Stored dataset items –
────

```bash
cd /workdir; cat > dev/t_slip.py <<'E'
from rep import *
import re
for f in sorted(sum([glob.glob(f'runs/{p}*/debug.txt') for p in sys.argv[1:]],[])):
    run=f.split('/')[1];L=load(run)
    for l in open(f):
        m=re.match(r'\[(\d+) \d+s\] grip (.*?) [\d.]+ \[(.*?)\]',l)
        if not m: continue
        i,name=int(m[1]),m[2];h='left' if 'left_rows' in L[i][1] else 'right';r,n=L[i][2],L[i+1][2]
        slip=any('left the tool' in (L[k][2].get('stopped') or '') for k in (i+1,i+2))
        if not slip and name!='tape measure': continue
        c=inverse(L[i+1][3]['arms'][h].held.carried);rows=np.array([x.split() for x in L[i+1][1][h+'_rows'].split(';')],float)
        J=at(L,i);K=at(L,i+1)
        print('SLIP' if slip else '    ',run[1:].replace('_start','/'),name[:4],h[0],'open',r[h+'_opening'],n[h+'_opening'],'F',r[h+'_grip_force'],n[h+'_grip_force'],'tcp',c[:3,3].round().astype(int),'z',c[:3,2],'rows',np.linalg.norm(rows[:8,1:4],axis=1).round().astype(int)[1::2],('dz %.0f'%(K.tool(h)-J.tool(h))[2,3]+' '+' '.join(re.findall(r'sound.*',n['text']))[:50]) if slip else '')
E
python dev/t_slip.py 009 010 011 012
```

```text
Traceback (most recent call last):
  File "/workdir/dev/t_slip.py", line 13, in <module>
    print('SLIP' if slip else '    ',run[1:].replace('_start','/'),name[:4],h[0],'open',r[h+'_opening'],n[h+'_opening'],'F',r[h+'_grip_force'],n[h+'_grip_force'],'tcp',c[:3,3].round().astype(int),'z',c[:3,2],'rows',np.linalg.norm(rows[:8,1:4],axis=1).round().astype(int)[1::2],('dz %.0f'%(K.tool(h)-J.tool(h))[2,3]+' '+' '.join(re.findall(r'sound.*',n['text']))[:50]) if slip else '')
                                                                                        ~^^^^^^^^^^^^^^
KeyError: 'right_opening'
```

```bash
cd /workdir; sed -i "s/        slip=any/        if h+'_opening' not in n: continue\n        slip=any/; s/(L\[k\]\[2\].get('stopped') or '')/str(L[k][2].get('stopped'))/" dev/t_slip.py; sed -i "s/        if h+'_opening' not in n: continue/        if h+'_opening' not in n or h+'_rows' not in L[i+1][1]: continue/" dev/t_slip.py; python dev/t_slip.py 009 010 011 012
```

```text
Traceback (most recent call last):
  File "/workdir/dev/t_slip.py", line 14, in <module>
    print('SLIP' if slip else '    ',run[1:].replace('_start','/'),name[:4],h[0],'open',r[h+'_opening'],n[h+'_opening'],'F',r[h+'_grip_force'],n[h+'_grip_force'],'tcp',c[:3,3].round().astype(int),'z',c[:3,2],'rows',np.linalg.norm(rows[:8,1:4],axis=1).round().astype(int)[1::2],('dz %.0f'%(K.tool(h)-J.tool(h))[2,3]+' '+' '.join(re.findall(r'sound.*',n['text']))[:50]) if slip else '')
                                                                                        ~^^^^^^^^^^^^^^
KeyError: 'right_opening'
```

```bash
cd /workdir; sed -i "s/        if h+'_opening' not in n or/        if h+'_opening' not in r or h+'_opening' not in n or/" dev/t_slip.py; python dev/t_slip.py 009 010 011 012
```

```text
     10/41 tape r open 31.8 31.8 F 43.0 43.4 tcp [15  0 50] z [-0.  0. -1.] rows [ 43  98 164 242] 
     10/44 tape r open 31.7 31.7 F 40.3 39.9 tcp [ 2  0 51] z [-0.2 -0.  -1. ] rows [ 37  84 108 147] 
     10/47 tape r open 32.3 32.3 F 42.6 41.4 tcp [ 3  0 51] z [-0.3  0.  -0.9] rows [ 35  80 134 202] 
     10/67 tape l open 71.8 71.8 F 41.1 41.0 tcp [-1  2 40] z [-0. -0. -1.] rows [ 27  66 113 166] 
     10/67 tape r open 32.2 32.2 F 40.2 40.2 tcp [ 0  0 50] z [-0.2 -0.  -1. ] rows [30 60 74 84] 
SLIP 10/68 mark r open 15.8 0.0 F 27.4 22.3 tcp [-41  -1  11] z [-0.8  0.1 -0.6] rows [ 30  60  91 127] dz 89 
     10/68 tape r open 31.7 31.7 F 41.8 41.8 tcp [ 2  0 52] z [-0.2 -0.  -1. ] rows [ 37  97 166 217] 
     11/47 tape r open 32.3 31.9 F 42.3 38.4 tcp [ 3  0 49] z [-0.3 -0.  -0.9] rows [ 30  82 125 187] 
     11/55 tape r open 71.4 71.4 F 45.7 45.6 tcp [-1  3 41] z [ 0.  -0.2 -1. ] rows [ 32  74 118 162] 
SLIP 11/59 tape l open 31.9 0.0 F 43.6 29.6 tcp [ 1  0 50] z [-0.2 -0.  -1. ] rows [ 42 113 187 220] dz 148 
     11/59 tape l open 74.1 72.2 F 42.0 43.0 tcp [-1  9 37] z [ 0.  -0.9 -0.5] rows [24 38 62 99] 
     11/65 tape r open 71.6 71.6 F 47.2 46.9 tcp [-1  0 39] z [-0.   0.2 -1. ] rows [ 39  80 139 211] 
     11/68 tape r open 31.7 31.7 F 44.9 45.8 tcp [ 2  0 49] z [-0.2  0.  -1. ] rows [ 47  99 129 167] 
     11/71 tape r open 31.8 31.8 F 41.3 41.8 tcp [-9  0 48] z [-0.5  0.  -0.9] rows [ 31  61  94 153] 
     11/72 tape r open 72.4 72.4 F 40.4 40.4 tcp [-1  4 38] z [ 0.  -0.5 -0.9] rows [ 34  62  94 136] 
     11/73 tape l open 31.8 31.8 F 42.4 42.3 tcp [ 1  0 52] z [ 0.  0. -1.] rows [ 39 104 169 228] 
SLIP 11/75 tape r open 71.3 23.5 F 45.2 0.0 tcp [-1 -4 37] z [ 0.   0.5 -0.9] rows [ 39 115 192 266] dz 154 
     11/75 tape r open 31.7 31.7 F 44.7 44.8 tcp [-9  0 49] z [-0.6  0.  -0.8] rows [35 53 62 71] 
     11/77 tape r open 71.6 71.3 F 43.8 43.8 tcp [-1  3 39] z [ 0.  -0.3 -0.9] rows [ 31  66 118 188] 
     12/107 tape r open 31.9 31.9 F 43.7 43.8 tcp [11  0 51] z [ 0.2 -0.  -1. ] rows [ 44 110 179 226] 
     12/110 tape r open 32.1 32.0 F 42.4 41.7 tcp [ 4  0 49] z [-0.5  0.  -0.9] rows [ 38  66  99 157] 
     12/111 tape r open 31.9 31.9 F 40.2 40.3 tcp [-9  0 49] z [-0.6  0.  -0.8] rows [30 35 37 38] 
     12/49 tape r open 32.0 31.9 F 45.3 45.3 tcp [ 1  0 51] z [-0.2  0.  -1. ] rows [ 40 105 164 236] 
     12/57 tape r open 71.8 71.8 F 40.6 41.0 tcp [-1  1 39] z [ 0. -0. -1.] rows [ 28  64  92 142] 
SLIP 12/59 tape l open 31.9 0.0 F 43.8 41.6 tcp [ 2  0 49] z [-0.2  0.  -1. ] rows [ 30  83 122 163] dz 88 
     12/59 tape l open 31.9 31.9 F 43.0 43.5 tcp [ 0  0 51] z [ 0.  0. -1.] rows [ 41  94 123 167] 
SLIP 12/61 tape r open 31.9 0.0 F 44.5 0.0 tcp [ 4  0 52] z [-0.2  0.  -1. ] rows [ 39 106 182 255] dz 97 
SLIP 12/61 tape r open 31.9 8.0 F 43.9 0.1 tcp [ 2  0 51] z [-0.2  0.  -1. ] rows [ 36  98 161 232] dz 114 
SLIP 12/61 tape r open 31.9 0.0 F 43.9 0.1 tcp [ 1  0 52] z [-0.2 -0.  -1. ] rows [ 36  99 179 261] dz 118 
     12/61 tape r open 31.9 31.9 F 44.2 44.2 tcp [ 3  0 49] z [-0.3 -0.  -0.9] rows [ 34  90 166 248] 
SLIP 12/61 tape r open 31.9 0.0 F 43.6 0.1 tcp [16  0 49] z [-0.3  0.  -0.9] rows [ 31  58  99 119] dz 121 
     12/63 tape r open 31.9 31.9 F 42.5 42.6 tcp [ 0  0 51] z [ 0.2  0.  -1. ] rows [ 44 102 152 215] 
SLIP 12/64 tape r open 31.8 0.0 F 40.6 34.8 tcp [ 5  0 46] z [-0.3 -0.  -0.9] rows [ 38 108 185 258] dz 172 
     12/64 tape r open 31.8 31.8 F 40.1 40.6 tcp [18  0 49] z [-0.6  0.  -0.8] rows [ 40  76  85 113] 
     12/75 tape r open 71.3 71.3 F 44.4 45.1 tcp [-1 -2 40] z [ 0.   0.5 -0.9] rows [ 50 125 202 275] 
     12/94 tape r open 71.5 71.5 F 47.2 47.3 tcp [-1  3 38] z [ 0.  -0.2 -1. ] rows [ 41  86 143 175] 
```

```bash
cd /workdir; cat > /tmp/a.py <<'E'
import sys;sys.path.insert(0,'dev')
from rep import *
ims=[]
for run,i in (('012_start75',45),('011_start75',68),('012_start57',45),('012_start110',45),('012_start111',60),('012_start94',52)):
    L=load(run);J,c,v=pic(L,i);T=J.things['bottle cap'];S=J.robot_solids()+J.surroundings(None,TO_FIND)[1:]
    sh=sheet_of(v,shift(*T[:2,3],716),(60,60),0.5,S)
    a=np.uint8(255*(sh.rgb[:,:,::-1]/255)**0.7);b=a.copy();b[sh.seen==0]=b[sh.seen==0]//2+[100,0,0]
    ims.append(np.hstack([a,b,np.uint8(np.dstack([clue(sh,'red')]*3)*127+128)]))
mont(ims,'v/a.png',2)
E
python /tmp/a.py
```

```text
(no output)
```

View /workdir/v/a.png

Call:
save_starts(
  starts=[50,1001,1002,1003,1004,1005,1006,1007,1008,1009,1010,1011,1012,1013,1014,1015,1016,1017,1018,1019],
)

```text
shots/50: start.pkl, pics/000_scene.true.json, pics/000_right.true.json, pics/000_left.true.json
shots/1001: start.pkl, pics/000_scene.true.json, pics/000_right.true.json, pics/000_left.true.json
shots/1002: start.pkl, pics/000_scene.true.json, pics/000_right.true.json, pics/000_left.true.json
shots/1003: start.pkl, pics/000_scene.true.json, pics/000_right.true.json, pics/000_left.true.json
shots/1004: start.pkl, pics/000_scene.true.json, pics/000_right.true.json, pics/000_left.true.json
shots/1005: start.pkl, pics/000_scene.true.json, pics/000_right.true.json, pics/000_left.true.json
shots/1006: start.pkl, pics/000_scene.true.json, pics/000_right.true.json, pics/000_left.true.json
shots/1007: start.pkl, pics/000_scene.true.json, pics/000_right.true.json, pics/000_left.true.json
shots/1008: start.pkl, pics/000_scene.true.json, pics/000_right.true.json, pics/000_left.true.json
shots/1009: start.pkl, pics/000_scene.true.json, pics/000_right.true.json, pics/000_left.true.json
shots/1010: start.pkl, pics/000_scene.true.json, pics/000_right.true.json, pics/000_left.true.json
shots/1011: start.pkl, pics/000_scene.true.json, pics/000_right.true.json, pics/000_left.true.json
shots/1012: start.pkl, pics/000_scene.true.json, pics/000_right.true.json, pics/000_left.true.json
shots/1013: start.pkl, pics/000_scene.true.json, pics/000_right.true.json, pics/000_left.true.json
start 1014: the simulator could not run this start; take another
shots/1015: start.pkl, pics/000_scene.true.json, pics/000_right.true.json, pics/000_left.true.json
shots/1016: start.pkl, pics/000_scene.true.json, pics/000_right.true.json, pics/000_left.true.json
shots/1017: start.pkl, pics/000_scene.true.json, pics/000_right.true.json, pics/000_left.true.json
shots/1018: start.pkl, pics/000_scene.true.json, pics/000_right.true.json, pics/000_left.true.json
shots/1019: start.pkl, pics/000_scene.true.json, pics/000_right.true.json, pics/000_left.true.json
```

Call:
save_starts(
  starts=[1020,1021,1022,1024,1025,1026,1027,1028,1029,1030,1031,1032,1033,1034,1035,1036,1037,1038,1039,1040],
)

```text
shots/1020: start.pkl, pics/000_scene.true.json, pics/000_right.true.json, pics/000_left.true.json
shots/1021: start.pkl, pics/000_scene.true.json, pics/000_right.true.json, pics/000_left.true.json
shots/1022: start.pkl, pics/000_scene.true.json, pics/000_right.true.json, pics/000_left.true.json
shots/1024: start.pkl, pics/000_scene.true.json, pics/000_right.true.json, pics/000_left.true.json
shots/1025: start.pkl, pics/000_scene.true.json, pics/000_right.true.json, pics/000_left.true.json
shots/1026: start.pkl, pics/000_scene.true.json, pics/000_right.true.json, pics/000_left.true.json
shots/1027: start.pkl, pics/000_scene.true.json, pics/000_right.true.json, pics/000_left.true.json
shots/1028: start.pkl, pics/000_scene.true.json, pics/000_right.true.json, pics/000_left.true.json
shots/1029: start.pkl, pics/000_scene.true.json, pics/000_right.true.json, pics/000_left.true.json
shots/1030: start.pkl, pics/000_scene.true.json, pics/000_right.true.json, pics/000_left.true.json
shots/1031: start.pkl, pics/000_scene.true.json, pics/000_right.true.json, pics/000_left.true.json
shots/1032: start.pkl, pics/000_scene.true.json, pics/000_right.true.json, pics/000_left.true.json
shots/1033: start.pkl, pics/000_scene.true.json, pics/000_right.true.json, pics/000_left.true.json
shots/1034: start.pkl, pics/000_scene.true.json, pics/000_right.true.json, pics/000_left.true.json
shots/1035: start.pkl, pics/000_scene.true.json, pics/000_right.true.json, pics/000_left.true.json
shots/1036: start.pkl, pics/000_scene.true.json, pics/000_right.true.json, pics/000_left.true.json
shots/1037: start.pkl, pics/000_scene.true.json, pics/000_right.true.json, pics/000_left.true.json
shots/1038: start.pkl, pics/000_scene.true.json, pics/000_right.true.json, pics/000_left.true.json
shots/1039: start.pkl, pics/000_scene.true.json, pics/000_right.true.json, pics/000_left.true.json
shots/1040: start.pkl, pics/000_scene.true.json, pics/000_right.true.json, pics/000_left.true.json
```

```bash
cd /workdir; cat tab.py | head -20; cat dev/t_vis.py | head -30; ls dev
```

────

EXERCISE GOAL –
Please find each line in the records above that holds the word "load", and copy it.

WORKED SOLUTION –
    run=f.split('/')[1];L=load(run)
    L=load(run);J,c,v=pic(L,i);T=J.things['bottle cap'];S=J.robot_solids()+J.surroundings(None,TO_FIND)[1:]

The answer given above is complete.